+1. It would be great to get this reviewed and in for Swift 3.

Austin

> On Jun 1, 2016, at 9:22 PM, Trent Nadeau via swift-evolution 
> <[email protected]> wrote:
> 
> I'd like to write this proposal.
> 
> On Thu, Jun 2, 2016 at 12:11 AM, Chris Lattner via swift-evolution 
> <[email protected] <mailto:[email protected]>> wrote:
> On Jun 1, 2016, at 9:02 PM, Chris Lattner <[email protected] 
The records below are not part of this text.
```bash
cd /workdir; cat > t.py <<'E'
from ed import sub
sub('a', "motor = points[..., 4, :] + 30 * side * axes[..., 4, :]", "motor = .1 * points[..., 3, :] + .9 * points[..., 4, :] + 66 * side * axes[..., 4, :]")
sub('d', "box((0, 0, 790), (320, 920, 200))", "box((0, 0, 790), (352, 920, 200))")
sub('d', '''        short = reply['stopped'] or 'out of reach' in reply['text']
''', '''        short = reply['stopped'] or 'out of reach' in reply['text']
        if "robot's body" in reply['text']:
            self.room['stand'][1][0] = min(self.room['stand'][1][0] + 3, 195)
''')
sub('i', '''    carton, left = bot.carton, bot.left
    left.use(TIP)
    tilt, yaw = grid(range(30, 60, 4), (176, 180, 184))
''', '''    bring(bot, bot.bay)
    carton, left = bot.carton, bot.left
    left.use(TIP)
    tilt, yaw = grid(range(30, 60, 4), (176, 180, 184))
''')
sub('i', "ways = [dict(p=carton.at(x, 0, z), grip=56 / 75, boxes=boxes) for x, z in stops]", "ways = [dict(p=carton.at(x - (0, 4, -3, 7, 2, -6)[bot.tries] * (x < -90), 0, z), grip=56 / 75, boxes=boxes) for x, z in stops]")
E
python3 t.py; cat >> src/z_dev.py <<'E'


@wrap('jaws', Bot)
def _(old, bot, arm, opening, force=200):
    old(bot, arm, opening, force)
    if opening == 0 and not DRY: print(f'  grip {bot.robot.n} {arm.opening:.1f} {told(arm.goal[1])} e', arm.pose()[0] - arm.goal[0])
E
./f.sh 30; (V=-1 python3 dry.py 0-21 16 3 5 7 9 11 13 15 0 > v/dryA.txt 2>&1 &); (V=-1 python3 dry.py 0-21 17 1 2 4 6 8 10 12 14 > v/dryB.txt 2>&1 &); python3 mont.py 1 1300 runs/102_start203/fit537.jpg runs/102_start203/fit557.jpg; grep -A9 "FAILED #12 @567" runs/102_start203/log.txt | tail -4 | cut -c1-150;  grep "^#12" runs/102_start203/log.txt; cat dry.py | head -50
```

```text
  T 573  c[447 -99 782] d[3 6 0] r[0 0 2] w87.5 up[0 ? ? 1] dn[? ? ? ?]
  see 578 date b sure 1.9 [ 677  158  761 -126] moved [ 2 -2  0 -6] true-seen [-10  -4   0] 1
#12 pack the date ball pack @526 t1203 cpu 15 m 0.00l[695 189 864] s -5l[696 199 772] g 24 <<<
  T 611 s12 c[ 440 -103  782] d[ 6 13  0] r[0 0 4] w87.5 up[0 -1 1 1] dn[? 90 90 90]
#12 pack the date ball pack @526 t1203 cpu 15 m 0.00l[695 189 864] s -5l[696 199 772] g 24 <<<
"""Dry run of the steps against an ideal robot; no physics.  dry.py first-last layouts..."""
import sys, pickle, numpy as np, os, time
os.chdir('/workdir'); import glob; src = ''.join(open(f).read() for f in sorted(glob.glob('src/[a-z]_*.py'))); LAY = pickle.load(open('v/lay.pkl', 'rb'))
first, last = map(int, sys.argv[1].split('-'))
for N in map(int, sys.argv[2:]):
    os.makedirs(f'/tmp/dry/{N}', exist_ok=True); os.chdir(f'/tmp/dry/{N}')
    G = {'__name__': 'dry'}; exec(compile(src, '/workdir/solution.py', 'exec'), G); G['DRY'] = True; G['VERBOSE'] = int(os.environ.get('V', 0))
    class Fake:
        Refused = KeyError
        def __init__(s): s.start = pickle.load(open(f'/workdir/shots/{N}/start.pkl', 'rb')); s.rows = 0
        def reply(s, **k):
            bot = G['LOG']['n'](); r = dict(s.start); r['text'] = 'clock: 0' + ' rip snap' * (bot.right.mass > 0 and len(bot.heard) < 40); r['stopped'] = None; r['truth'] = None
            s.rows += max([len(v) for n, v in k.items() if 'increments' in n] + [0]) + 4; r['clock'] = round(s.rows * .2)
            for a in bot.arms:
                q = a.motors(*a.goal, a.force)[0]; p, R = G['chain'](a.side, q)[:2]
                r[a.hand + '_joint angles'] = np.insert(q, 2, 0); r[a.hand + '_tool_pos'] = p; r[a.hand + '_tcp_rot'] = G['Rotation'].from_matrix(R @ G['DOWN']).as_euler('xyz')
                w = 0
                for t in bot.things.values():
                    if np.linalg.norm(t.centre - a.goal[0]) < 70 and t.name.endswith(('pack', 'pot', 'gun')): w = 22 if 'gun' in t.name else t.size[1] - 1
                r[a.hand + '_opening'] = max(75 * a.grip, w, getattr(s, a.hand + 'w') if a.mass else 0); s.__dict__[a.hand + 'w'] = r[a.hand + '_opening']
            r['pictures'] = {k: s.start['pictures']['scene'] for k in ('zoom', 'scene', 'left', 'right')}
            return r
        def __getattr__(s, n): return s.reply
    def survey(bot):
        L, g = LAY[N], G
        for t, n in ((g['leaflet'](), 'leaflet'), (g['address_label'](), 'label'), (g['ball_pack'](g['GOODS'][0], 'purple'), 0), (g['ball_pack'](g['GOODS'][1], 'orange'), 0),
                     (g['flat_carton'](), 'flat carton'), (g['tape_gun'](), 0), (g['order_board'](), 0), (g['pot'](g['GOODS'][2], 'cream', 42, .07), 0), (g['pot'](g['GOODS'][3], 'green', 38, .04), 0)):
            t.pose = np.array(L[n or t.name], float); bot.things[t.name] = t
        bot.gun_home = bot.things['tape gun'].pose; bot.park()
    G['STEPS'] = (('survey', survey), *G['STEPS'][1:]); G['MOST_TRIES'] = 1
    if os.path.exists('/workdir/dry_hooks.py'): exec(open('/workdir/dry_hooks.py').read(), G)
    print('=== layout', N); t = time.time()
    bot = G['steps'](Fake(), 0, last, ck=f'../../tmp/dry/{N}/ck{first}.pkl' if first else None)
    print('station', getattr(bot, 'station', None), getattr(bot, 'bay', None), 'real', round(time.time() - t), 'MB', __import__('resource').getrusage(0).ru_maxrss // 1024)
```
> <mailto:[email protected]>> wrote:
> > 2) For noescape, the core team feels that the right solution is for closure 
> > arguments to *default* to noescape, which means that the attribute we 
> > should really need is @escaping.
> 
> To provide some more details, this approach has the following advantages:
> 
> - Most functional algorithms written in pure Swift will benefit because they 
> are naturally noescape.  The core team feels that this will reduce the 
> boilerplate involved with writing these algorithms.
> 
> - The compiler has enough logic in it to provide a great QoI experience when 
> a developer doesn’t think about escaping, and tries to escape a closure - it 
> can provide a fixit that suggests adding @escaping.
> 
> - Recent changes (to disallow escaping closures to close over an inout 
> parameter) are pushing the language to prefer noescape closures.  noescape 
> closures have also always been the preferred default, since they eliminate a 
> class of retain cycle issues.
> 
> - "@autoclosure(escaping)" can be simplified and standardized to 
> "@autoclosure @escaping”
> 
> 
> The two primary concerns with taking this direction were that it is would 
> adversely impact resilience, and that imported Objective-C APIs would be too 
> annoying to work with, because the compiler would have to be conservative and 
> assume they are escaping:
> 
> 
> 
> On resilience, the concern with this approach is that an API may not thinking 
> about whether a closure parameter should be escaping or not, and this 
> behavior makes it possible that someone could write “V1” of an API and not 
> accidentally promise noescape semantics, but then need it in “V2” of the same 
> API.
> 
> John McCall pointed out that resilience in the type system is different than 
> resilience in practice: An API changing to capture a closure and use it long 
> after it was originally passed is likely to break the clients regardless of 
> whether the type system captures this as an issue.  He argues (and the 
> argument is strong IMO) that it is *better* for resilient APIs to default to 
> @noescape, since that forces the author of V2 to think about whether they are 
> breaking their clients.  If they are doing something that is “logically” 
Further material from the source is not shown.